Again, grayscale images are not created in a big Adobe RGB space, they're usually
more or less like the CMYK space. So relative colorimetric is the best choice.
One other control I have here just for my CMYK is called black point
compensation. Black point compensation, when I use the relative colorimetric
rendering intent, maps the black point of the source to the black point of the
destination. Which always makes sense. We want to get the full dynamic range of
the output, even if the dynamic range of the input was less. So we want to map
that darkest point in the input to the darkest point in the output. The only
time I wouldn't use black point compensation is,
again, if I was doing a proofing workflow, because when I'm proofing I typically
want to represent the, perhaps, smaller dynamic range of the input file on my
print. In the example you can see if you were really interested in doing this is
if you were proofing newsprint, and you had newsprint source images printing on
your Fiery on some nice paper. If you turn black point compensation on the
prints will look much better than they would in the newspaper.
If you turn black point compensation off then we won't map that relatively light
black point in the newsprint source profile to your Fiery maximum black
point, and you'll see that the prints look very washed out, and you're now
making a proof of how they'd look on the newspaper. The next control I have here
is for, what we call, print grey using black only.
So you'll see something on the first page of the PDF it talks about this, and
you'll often hear people talk about PGUBO, P-G-U-B-O.
Which is a short way of saying print grey using black only. The reason this
control is important is because this control is used when I have what looks
like a black, and white page and I don't want to get a color click charge for it.

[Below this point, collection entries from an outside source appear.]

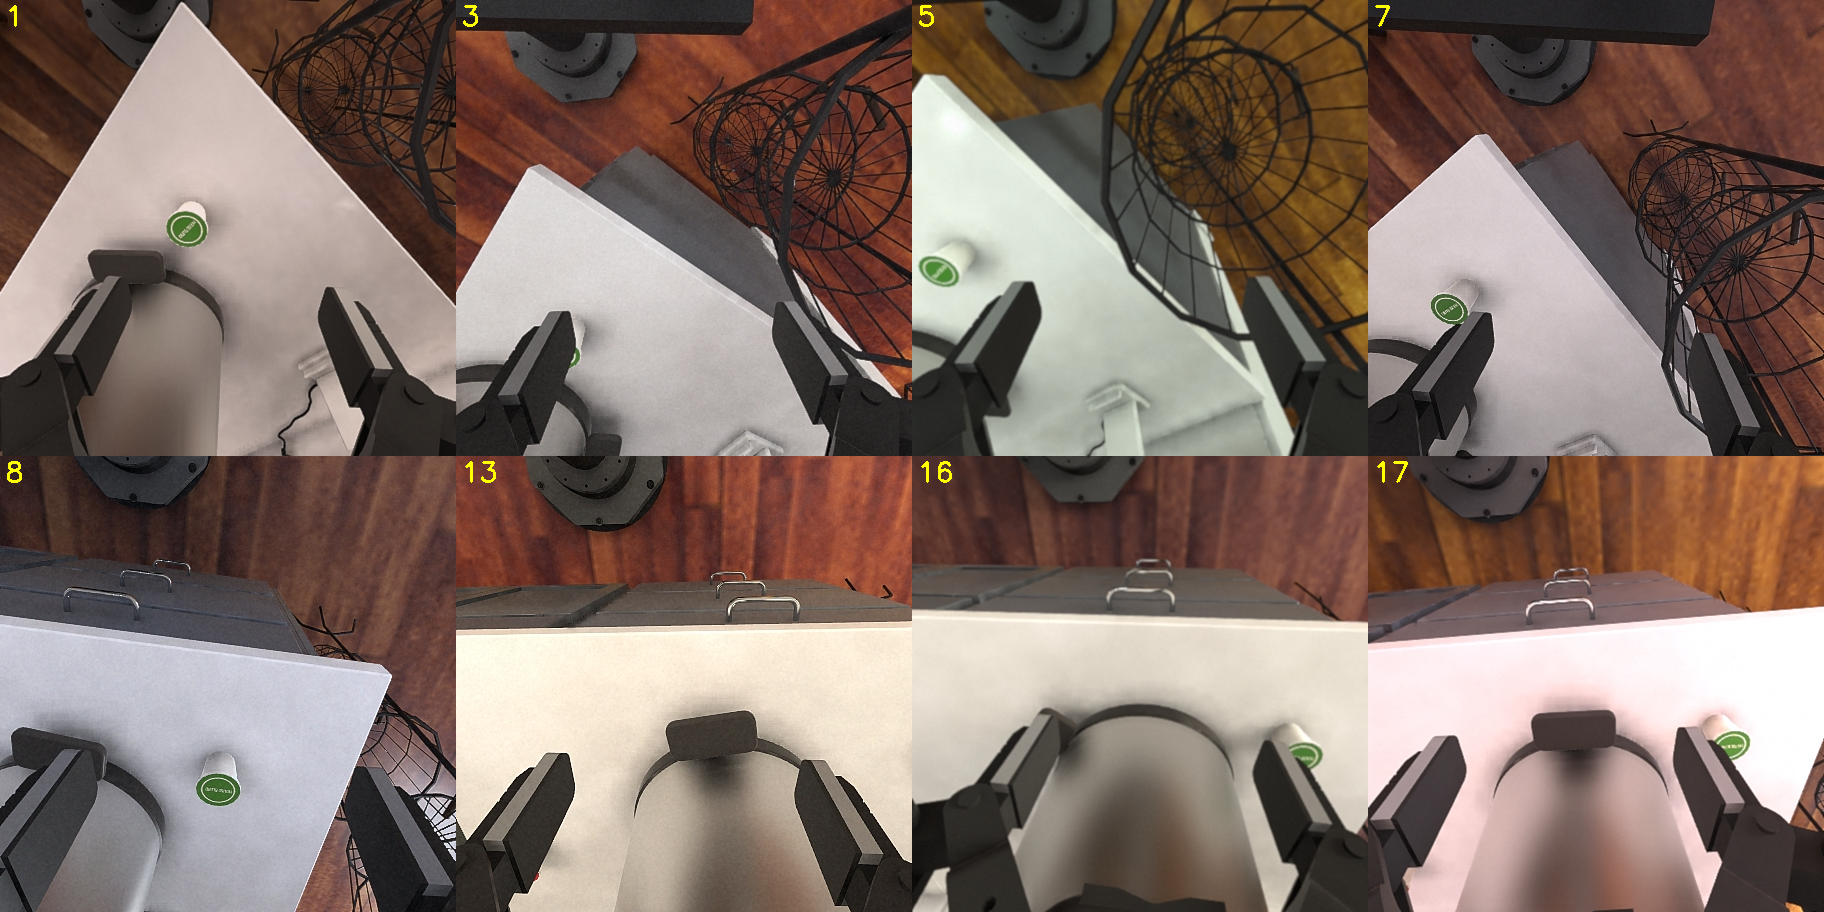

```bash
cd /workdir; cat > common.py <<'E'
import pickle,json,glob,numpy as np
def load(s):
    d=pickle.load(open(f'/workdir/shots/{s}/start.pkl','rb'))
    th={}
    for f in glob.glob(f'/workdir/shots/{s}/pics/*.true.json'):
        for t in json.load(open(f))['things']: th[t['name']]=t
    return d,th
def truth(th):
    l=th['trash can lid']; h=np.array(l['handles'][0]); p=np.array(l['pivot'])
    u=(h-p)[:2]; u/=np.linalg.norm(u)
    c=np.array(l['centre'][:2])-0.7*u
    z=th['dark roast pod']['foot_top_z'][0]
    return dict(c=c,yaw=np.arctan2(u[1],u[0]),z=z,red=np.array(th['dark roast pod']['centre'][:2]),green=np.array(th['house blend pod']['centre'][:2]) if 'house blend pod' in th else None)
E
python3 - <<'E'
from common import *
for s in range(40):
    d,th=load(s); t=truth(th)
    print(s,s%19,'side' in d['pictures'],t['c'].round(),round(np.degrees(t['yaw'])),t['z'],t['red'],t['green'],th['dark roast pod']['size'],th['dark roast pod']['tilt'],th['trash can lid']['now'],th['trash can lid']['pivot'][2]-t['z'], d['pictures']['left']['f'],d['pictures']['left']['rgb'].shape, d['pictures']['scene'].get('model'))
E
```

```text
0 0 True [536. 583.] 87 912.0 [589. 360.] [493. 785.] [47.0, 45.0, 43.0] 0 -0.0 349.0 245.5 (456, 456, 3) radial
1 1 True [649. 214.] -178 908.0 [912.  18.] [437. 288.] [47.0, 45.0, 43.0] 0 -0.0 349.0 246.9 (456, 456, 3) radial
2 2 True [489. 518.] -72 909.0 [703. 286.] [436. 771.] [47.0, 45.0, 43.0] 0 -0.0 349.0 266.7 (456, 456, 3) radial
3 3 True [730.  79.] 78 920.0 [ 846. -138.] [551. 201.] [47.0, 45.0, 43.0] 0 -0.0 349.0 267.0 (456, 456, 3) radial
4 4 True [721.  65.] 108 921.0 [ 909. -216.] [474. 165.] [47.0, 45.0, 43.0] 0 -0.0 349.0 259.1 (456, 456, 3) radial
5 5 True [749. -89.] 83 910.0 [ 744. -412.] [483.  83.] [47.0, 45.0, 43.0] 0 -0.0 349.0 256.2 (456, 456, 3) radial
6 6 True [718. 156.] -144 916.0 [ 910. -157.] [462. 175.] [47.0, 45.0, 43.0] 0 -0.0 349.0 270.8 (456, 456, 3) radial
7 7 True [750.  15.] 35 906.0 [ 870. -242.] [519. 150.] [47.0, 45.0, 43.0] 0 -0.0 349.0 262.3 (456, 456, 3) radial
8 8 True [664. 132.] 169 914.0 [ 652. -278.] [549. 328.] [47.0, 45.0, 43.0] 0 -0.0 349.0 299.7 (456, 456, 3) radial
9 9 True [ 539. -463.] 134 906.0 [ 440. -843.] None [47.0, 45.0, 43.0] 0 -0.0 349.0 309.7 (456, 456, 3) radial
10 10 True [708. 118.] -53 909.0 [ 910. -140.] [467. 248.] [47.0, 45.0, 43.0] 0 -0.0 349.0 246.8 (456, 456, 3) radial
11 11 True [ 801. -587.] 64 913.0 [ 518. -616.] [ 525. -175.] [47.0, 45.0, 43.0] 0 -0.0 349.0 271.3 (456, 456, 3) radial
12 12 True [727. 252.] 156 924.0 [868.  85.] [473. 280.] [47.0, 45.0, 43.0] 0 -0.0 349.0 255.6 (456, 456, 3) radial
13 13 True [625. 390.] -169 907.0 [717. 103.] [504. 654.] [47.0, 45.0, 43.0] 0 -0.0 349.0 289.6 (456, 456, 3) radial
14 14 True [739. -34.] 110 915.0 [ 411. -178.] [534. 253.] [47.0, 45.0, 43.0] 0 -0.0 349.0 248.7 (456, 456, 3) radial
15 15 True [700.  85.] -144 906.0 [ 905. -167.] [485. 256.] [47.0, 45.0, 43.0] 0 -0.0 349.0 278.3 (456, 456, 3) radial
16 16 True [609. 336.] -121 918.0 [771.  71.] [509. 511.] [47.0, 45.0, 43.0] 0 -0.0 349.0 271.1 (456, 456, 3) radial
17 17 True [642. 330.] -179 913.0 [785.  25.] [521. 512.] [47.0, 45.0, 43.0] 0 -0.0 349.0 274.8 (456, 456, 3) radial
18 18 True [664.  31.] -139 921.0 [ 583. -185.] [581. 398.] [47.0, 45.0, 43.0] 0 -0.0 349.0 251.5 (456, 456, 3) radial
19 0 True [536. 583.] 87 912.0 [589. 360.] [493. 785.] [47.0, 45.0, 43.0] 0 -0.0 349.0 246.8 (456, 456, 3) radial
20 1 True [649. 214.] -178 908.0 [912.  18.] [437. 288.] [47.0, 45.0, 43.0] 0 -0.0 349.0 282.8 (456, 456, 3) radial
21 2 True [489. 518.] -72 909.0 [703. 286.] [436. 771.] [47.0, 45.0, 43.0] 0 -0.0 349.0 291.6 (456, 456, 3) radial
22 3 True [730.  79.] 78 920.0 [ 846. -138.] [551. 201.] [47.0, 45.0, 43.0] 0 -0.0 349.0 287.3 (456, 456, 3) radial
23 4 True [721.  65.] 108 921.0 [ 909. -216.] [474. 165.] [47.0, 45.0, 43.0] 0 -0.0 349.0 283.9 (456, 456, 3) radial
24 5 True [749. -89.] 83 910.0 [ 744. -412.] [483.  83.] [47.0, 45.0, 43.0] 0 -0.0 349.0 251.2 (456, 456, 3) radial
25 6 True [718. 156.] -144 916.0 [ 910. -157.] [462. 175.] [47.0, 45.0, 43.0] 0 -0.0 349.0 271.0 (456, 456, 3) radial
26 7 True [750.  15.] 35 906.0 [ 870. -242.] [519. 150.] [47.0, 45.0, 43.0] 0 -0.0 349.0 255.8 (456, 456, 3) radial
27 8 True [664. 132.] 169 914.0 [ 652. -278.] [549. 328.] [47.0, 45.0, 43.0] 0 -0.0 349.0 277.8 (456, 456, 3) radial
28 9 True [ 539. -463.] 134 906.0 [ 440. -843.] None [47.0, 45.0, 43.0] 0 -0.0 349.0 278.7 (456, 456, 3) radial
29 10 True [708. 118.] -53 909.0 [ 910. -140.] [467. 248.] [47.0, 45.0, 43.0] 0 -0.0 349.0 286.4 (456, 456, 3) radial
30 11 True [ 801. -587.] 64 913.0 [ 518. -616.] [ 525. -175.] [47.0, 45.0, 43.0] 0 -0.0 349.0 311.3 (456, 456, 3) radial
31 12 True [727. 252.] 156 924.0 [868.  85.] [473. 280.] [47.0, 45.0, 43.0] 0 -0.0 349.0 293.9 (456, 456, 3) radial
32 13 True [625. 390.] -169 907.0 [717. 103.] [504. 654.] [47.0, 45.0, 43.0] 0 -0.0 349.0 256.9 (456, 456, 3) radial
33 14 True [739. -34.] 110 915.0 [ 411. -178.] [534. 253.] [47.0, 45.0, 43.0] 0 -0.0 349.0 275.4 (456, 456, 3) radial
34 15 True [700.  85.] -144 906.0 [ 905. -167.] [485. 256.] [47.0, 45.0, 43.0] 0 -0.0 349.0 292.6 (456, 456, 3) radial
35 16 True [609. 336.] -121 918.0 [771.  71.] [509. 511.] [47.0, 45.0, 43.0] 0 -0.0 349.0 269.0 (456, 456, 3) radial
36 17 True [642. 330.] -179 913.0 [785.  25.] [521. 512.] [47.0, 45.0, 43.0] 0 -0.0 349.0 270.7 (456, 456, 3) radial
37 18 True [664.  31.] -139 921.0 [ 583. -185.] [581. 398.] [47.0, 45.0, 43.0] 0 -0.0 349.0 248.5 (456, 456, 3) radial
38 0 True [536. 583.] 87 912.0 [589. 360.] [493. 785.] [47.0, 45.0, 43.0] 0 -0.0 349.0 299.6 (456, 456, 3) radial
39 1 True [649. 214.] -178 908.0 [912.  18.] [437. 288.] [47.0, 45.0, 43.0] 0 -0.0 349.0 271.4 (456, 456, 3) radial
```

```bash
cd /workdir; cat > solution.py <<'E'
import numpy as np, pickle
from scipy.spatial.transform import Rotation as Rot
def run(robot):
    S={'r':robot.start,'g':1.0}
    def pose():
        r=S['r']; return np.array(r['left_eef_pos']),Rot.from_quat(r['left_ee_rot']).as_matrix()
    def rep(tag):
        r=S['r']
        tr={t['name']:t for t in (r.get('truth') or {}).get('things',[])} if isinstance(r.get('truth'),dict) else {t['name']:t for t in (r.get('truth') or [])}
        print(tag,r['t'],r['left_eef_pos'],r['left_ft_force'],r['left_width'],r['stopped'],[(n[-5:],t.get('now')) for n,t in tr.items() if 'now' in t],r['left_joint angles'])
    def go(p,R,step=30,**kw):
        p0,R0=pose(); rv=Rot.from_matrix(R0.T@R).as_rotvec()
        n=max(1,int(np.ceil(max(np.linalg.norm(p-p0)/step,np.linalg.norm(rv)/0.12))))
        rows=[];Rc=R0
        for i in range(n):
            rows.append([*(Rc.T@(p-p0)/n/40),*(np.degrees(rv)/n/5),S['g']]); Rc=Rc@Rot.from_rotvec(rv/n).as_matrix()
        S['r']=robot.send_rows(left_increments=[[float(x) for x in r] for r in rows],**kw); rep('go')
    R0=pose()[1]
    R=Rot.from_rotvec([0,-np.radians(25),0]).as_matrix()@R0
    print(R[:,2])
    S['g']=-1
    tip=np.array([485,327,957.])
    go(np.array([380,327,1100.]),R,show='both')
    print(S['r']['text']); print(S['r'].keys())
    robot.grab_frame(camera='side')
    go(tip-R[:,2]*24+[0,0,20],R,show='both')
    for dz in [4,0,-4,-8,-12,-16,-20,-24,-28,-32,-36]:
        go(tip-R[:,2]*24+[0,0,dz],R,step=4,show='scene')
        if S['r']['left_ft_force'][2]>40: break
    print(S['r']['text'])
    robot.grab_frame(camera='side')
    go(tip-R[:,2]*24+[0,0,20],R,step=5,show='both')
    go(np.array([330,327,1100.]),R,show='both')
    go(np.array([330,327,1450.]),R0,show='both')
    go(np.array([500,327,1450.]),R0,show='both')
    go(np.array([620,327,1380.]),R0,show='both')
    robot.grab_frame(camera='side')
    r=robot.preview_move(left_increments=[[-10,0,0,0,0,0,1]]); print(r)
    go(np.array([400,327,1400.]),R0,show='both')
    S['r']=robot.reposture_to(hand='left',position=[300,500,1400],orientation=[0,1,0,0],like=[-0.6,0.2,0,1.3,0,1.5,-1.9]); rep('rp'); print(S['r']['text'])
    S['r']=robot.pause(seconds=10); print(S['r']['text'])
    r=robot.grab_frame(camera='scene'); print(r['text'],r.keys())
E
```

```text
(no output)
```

So if you're getting pages that you're charging your customers black and white
and they have RGB in them, maybe RGB that's created from various applications
but could include Microsoft Word or in the office applications, are great
examples. Because they're RGB colors, the Fiery naturally wants to print them in
color. So what looks like about black and white page, and what you probably
estimate and bill your customer for is a black and white page, can print as a
color click charge. Print gray using black only looks for objects that are
only gray so this is defined as red equals green equals blue. And again, a
solid black pixel. What might look like black text is probably going to be
red and green and blue all equal. The print gray using black only control on
the Fiery lets me choose three modes. If I turn it off, then we'lll print those
colors as color, you'll get a color click charge. If I set it to text graphics, then
we'll look at all the objects on the page
that are either fonts, text, or vector graphics, and for those objects if red
equals green equals blue, we'll print them using black only to save the color
click charge. The third choices is I could enable this for text graphics and images.
The risk here is that you probably have photographs that have gray pixels in
them, with red equals green equals blue. If you're printing a color photo
I don't want those pixels to drop out and print black only. So the recommended
setting for print RGB gray using black only is to set this to text and graphics,
so we don't affect those images. When it comes to CMYK we have a different
definition for finding a gray. We look for pixels that have no cyan, magenta, or
yellow, so they all equal 0%, and something in the black channel, which
could be any percent. We have the same choices, to ignore this and make a color
click, to do this for text and graphics objects only, or to do this for all the
objects on the page including the text, and the vector graphics, and the images.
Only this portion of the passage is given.